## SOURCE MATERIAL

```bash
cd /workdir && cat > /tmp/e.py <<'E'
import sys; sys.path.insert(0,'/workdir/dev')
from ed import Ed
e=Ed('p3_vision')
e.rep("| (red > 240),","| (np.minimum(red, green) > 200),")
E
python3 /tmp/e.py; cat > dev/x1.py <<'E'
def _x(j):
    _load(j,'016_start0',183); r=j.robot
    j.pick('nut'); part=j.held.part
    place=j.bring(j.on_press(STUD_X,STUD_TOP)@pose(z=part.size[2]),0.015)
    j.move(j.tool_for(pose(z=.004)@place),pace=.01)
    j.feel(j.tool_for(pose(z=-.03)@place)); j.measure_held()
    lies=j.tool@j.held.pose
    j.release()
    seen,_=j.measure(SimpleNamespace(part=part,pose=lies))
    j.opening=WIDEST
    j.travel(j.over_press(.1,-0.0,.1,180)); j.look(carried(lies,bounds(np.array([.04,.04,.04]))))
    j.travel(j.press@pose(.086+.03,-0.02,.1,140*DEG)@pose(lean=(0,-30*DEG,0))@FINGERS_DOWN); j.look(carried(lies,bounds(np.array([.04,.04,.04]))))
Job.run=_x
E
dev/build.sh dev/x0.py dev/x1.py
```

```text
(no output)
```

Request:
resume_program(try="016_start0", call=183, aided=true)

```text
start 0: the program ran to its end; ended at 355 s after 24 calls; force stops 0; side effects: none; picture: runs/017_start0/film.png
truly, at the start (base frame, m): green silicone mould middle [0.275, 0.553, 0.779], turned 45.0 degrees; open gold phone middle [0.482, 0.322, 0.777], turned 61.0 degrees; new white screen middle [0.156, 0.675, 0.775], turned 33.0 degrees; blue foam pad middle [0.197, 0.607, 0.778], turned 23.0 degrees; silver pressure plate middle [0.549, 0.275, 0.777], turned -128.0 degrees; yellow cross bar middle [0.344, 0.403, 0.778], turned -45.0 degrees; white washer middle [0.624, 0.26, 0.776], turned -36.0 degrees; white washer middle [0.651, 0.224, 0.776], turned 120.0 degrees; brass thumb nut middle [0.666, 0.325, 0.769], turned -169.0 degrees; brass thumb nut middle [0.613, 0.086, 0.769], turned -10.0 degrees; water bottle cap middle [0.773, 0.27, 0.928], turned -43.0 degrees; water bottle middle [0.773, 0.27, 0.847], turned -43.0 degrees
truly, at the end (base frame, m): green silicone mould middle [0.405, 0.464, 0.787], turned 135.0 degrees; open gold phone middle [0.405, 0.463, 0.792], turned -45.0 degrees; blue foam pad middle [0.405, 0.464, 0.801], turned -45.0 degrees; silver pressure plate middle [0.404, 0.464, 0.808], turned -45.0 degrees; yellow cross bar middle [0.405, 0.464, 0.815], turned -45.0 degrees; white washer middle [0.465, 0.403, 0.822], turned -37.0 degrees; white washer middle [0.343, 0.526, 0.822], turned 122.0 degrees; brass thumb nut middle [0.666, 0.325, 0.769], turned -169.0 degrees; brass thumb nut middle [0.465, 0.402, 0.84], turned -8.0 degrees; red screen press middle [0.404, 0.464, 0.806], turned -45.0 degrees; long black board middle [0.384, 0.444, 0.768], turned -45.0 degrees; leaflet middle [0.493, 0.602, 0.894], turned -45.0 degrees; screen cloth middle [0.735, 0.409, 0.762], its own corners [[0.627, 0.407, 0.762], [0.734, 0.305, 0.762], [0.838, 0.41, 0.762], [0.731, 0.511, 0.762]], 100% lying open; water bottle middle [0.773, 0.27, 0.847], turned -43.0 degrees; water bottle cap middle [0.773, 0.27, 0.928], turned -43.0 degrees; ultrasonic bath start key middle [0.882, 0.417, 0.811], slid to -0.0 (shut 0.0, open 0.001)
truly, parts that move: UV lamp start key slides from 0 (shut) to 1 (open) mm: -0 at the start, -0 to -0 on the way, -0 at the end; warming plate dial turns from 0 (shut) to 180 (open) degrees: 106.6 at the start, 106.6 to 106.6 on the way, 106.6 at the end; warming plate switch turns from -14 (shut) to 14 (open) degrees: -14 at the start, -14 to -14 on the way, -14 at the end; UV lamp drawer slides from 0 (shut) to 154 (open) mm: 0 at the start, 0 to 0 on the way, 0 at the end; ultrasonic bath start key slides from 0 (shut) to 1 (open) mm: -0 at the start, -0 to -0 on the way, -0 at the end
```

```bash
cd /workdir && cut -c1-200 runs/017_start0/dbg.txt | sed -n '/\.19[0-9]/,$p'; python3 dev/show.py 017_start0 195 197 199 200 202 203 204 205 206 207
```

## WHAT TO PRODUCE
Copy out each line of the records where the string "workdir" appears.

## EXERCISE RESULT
cd /workdir && cat > /tmp/e.py <<'E'
import sys; sys.path.insert(0,'/workdir/dev')
cd /workdir && cut -c1-200 runs/017_start0/dbg.txt | sed -n '/\.19[0-9]/,$p'; python3 dev/show.py 017_start0 195 197 199 200 202 203 204 205 206 207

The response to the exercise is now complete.